SA Fashion Week returns to showcase its 41st season
THIS weekend, the Crystal Court in the Mall of Africa will be buzzing with fashion enthusiasts as they gather to view the 2023 Autumn/winter collections by some of South Africa’s most influential fashion designers.
Twenty-seven designers will launch their collections on the runway while 40 will exhibit at the trade show for this year’s SA Fashion Week (SAFW).
CEO of SAFW, Lucilla Booyzen, said this year marked 41 seasons since its inception in 1997.
“We remain committed to the business of fashion, of marketing and supporting our designer entrepreneurs, creatively and commercially and, most importantly, to provide a platform which gives the visibility required to access the local and global fashion industry,” she said.
Booyzen said many of the distinctive tropes that had emerged within the local fashion culture – a fascination with re-imagining our unique cultural references in a modern way, a commitment to slow and sustainable fashion, gender and body inclusivity – are increasingly coalescing into a vibrant ethos with immense marketability.
Three days of back-to-back shows showcased Autumn/winter 2023 collections from designers such as Amanda Laird Cherry, Ephymol, Rubicon, Black Coffee, and SAFW New Talent competition 2022 winner Munkus. These designers offer a preview of what to expect.
Amanda Laird Cherry returns to Durban’s iconic Victoria Street spice market, formerly known as The Indian Market, to draw inspiration from the vivid structural patterns created by the pyramid-like mounds of the spice displays for the collection’s exaggerated woven cut-outs, as well as for the vibrant colours mixed with traditional isishweshwe cloth.
Rubicon, an award-winning brand established in 2002 by Hangwani Nengovhela, is known for releasing iconic collections with impeccable designs. Nengovhela brings subtle African opulence to each collection. For her AW23 Collection, she taps into her Venda
heritage and its natural features of the landscape such as the Phiphidi Waterfall to express the resilience, power and strength of women who, like water, adapt to challenges by discovering new paths to flow smoothly.
With the AW23 Ephymol collection, Ephraim Molingoana expresses the confidence to create a playful, eclectic and gender-fluid collection that discovers the feminine polarity of the masculine. Timeless, bespoke and luxurious remain the hallmarks of one of Jozi’s best-loved designer signatures. This season, Ephymol collaborates with Hopewell Footwear, based in Kwazulu-natal, to develop shoes for his collection.
Molingoana has earned several GQ Best Dressed awards and counts many South African A-list celebrities as clients. With his work and personal style much loved by the media, the brand has been showcased at SA Fashion Week since 2002.
Black Coffee designer Jacques van der Watt takes an evolutionary approach to design, building on what came before.

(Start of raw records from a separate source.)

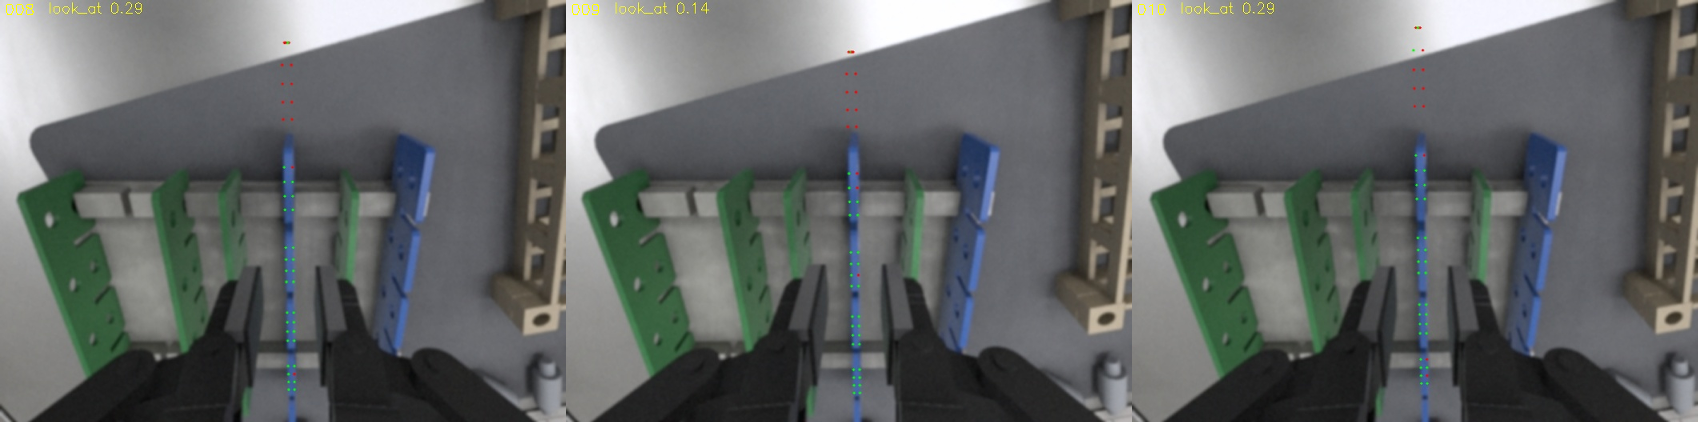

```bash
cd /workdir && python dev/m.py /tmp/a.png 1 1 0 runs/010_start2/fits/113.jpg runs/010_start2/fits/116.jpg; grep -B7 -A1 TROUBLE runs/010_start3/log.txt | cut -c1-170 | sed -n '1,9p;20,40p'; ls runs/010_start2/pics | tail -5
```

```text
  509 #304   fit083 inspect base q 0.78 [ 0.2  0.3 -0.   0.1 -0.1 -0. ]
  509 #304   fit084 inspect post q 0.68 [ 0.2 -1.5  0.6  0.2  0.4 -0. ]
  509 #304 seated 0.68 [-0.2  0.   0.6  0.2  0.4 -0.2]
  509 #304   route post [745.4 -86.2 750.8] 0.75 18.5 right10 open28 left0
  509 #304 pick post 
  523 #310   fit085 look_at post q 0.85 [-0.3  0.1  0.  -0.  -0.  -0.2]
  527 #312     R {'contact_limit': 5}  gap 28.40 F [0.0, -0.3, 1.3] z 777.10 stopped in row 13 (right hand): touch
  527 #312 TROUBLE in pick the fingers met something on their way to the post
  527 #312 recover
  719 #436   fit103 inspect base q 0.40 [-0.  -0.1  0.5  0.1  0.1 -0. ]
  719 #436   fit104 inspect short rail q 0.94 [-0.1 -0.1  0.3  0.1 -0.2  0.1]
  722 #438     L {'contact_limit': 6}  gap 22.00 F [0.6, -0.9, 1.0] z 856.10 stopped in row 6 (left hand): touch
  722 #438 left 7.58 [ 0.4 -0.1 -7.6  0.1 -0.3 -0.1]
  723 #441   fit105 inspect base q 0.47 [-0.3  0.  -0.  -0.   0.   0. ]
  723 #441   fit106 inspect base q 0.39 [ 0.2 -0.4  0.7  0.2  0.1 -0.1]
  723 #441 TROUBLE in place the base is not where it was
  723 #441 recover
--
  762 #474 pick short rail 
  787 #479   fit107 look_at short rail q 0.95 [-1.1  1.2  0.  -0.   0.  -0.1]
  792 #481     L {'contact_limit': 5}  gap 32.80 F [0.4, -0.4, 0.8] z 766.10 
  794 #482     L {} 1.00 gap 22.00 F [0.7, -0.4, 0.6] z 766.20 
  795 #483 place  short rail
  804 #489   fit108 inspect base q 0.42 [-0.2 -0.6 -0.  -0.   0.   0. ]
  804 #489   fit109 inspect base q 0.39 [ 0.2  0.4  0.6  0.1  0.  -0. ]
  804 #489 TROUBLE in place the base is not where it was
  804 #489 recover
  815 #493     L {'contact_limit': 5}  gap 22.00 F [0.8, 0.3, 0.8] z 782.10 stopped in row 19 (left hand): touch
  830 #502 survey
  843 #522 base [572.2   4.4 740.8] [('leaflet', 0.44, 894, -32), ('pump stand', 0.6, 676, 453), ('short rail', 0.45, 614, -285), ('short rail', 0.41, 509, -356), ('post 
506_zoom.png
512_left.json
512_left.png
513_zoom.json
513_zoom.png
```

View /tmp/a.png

His AW23 collection re-imagines the most basic of closet staples and combines them with bags and accessories free of animal products. The collection metamorphoses from more utilitarian shapes at the offset to floating exaggerated silhouettes at the completion. Underpinning everything is a larger dialogue about the re-evaluation of norms confined to the male and female forms.

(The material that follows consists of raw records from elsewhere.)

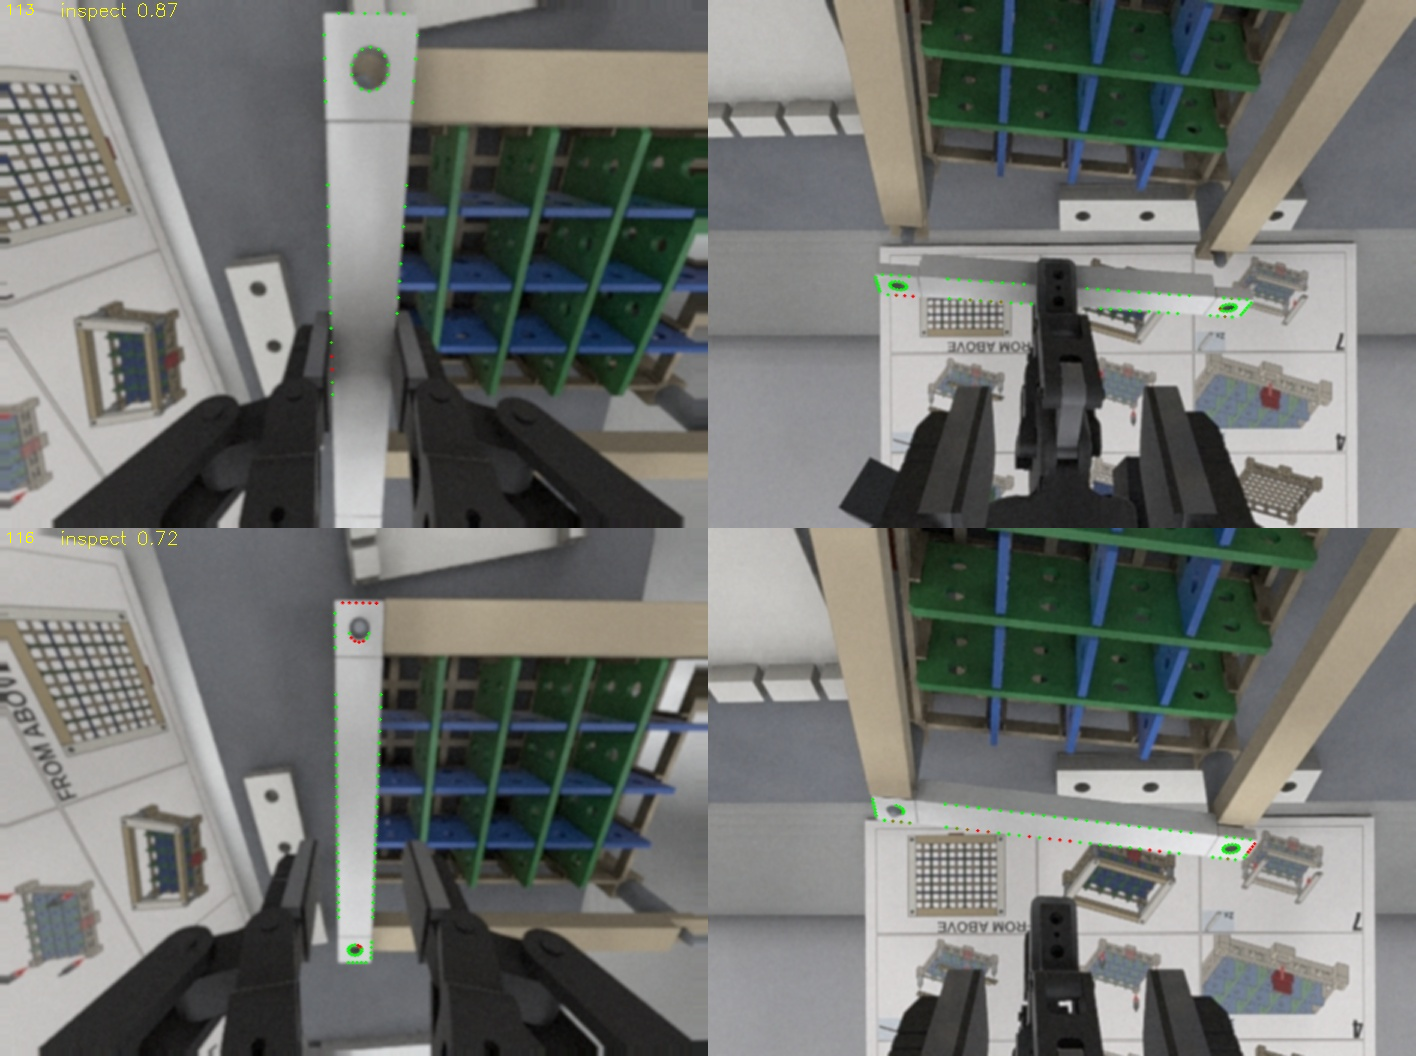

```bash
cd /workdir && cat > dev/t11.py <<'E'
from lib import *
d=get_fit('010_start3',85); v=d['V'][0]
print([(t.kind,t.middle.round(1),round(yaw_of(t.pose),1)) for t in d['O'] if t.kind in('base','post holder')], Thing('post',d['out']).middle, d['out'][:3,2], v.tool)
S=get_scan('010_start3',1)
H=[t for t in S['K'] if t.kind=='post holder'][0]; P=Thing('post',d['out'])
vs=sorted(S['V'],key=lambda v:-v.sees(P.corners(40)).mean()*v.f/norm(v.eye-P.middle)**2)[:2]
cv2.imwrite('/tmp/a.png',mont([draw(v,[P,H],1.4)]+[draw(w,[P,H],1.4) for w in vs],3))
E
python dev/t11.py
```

Jacques van der Watt is a master of the discreet style that refines craft, embellishing on traditions such as millinery and applique, and echoing African motifs but with a modern verve.
In her first collection after winning the SAFW New Talent competition in 2022, Munkus designer Thando Ntuli pays homage to her mother in her AW23 collection, called ‘Umama Wami’, or ‘My Mother’. Using her mother as a metaphor, she explores the feminine capacity to adopt a multitude of personas to remain the nurturing centre, despite restrictions and challenges.

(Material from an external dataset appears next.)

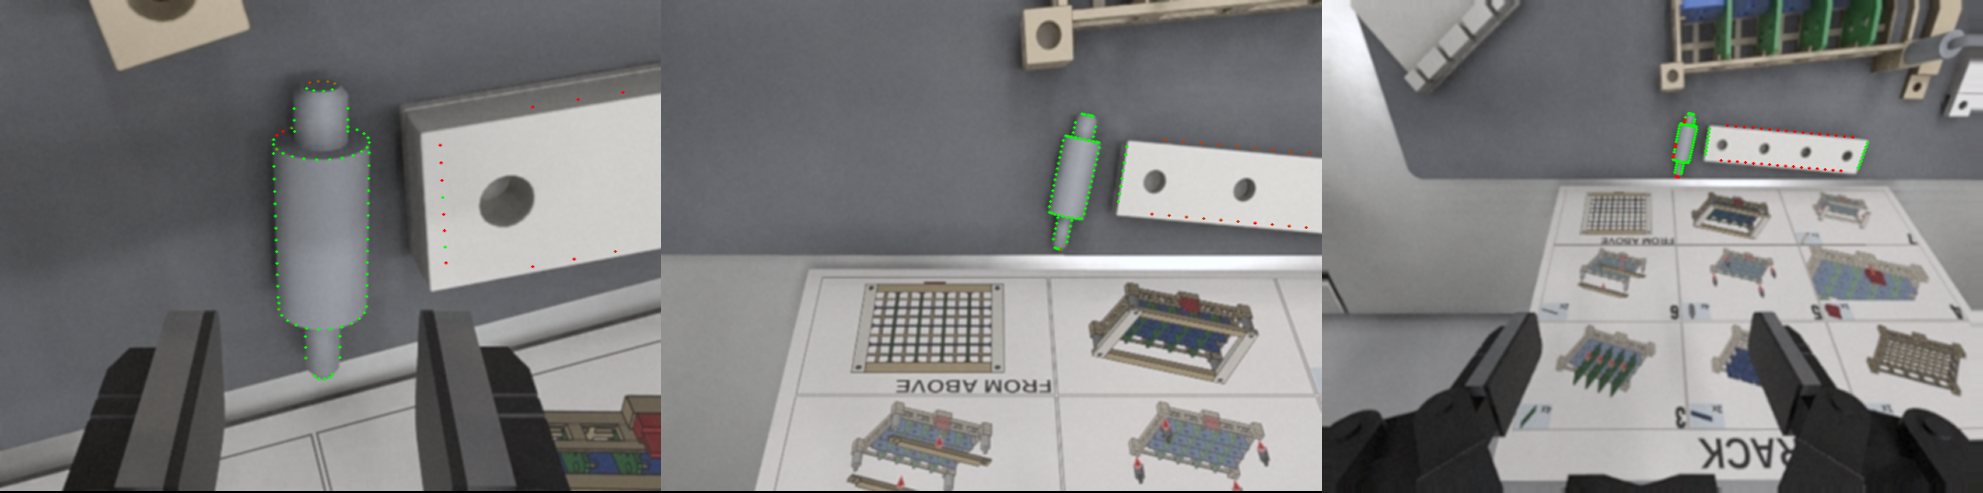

“Women are a kaleidoscope of colours. From darkness and cold, women bring light and warmth. Women bring life to any room entered. This collection aims to show the multifaceted feminine which also includes masculine qualities. I combine various weights of cotton fabric, from light and airy to heavier such as bull denim, to convey each persona. There is a focus on technical detail and pops of conceptual print imagery of my mother,” she said.